Each time we plan to share data coming from a common experimental design, the classical challenges for fast using data by every partner are data storage and data access. We propose an approach for sharing project data all along its development phase, from the setup of the experimental schema up to the data acquisition from the various analyzes of samples, so that all data is readily available as soon as they are generated. Based on the following criteria:
- Centrally manage identifiers (plants, harvests, samples, ...) so that they are unique and shared by all
- Avoid the implementation of a complex data management system (requiring a data model) given that many changes can occur during the project. (possibility of new analysis, new measures or give up some others, ...)
- Facilitates the subsequent publication of data: either the data can serve to fill in an existing database or the data can be broadcast through a web-service approach with the associated metadata.

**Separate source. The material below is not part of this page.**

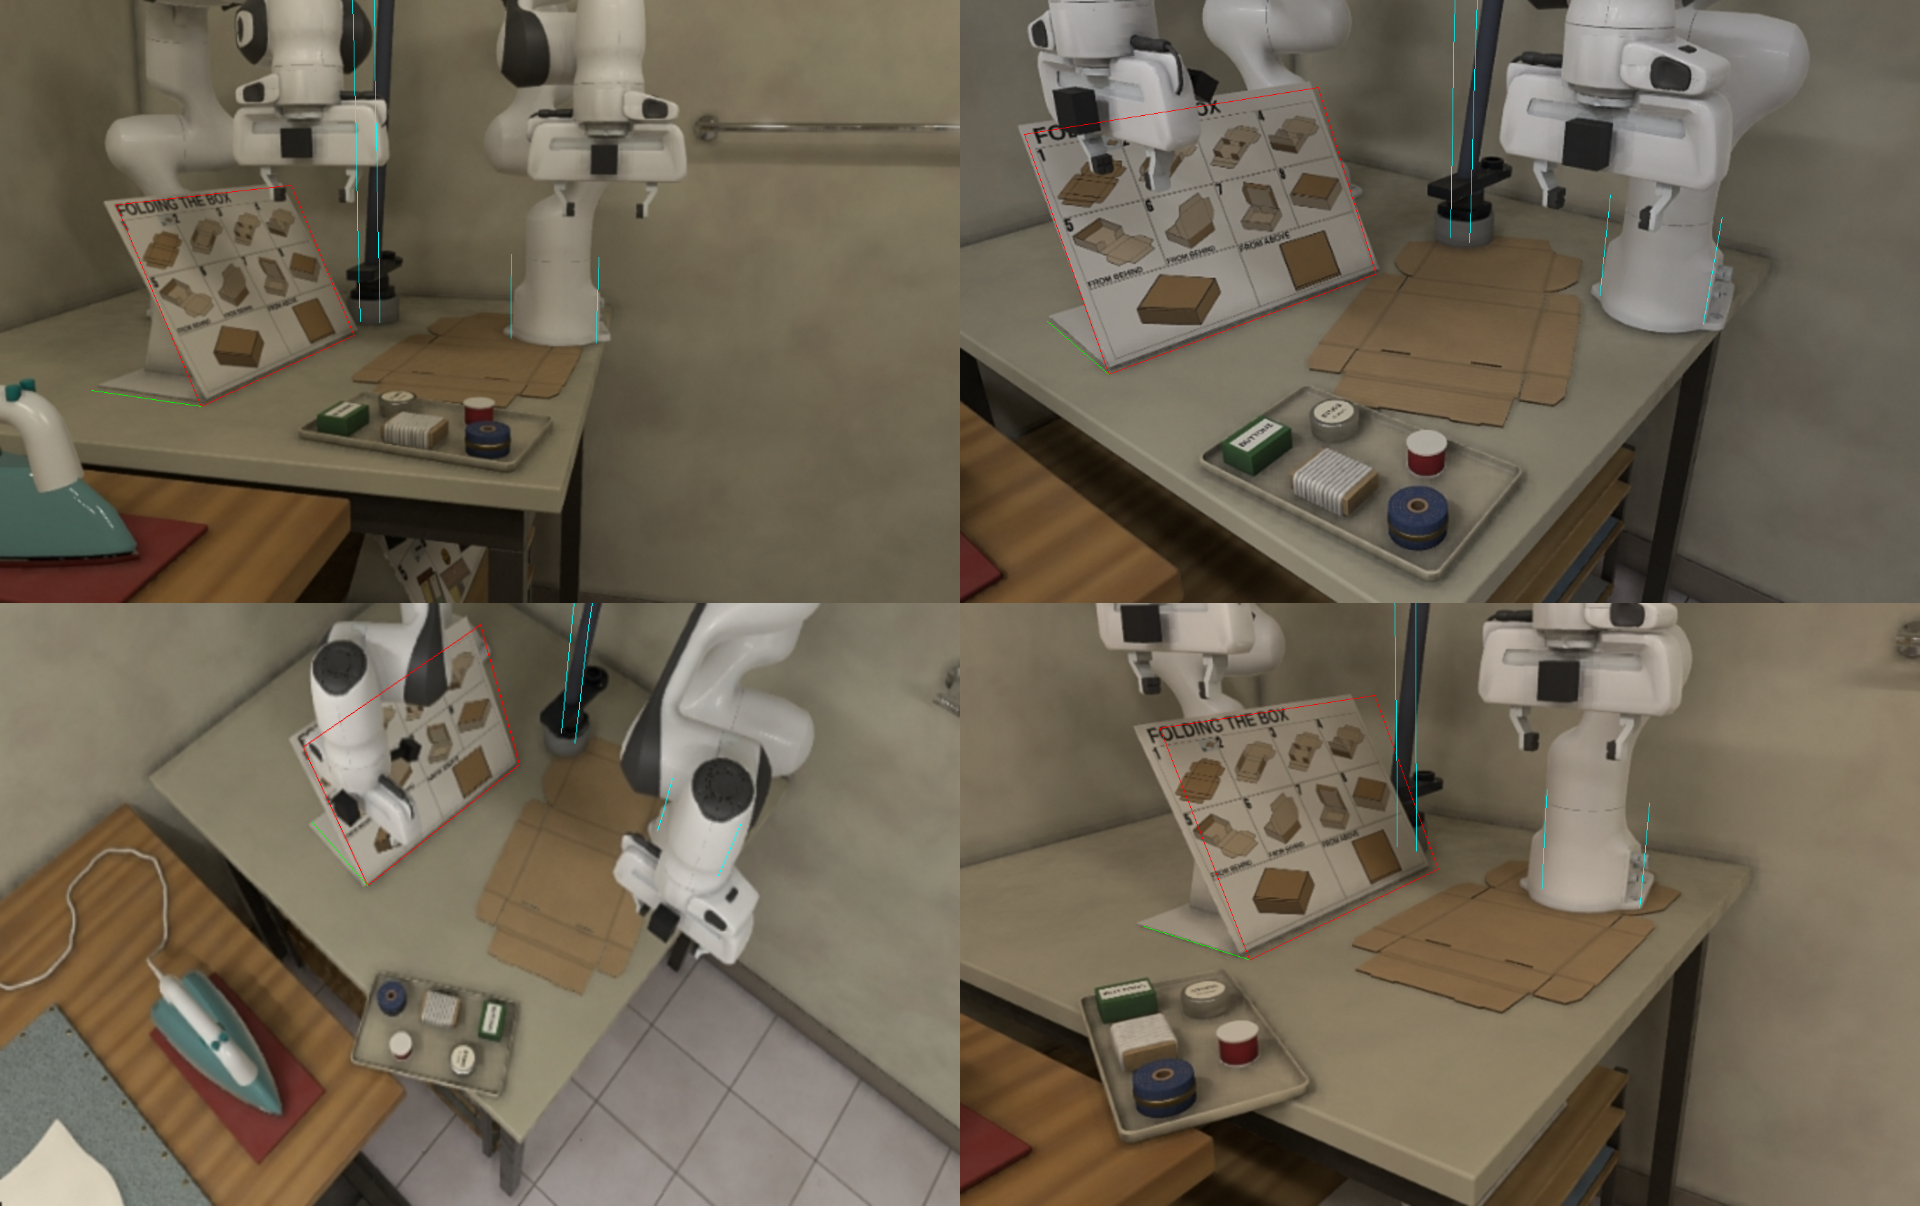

For this work, we made the choice to keep the good old way of scientist to use worksheets, thus using the same tool for both data files and metadata definition files. Moreover, our approach gives data access through web-services thus providing a good way to connect distributed data. This approach has to be regarded as complementary with publication of the data online within an institutional data repository as described in re3data.org for instance (e.g. INRAE Data Portal), associated or not with a scientific paper. Whereas institutional data repository focus on the experiment description with the corresponding descriptive metadata (e.g. FRIM1 dataset), our approach, by adjoining some minimal but relevant structural metadata, gives access to the data themselves with the possibility to explore and mine them.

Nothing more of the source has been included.